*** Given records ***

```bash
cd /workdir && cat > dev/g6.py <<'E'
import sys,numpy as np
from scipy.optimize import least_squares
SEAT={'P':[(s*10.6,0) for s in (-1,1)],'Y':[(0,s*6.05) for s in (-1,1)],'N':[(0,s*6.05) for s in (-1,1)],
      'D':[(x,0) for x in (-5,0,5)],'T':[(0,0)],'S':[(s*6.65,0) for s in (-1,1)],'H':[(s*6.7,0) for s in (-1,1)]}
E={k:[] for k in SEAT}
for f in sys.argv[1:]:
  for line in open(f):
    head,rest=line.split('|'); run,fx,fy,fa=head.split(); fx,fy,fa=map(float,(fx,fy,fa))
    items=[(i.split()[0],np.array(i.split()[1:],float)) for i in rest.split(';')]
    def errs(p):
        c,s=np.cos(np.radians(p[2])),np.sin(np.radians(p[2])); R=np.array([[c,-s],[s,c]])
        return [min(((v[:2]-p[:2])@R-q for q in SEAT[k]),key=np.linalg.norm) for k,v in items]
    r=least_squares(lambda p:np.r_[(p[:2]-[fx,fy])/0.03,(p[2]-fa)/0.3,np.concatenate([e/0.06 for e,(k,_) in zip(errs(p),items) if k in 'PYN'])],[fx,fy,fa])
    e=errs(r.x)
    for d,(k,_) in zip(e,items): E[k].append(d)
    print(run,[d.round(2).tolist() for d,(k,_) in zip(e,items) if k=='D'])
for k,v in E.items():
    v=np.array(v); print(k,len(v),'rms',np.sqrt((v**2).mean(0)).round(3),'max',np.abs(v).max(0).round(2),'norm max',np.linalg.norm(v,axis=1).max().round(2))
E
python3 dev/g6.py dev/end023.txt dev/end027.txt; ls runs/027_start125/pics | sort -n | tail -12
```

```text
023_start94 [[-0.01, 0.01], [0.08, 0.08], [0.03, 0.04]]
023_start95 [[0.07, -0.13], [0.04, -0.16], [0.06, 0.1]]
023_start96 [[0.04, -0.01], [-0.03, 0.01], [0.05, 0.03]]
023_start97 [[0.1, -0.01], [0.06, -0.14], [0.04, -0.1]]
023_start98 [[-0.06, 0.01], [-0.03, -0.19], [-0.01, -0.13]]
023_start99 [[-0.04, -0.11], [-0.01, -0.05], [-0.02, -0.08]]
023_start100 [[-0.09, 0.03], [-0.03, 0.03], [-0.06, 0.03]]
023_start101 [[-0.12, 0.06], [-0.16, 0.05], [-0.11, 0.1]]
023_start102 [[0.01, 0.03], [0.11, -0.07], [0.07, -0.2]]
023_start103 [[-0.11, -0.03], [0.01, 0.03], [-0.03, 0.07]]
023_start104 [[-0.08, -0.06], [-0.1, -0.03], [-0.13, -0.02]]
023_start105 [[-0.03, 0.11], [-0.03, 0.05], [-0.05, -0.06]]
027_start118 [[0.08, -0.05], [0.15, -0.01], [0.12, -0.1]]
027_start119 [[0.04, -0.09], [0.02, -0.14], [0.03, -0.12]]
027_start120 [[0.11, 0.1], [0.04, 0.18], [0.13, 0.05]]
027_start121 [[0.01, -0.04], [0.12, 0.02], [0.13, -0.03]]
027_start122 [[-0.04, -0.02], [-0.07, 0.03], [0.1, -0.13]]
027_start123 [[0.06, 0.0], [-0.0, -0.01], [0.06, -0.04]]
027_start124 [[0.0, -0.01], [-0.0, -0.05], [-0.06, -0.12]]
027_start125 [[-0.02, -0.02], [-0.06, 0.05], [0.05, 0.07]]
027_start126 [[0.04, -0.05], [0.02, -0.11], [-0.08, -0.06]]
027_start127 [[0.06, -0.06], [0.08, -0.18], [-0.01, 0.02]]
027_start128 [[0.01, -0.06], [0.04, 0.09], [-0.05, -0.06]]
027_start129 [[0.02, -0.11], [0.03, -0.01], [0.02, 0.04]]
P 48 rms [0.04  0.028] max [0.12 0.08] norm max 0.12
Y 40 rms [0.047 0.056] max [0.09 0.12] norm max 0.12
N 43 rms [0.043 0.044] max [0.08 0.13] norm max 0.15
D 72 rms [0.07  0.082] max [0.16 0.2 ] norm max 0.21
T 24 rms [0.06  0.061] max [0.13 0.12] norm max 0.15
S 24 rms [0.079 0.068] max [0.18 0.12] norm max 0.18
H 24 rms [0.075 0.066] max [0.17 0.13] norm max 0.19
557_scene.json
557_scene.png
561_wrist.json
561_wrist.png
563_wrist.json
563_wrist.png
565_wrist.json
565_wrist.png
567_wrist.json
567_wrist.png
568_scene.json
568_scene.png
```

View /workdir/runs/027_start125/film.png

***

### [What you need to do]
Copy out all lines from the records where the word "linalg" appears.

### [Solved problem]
        return [min(((v[:2]-p[:2])@R-q for q in SEAT[k]),key=np.linalg.norm) for k,v in items]
    v=np.array(v); print(k,len(v),'rms',np.sqrt((v**2).mean(0)).round(3),'max',np.abs(v).max(0).round(2),'norm max',np.linalg.norm(v,axis=1).max().round(2))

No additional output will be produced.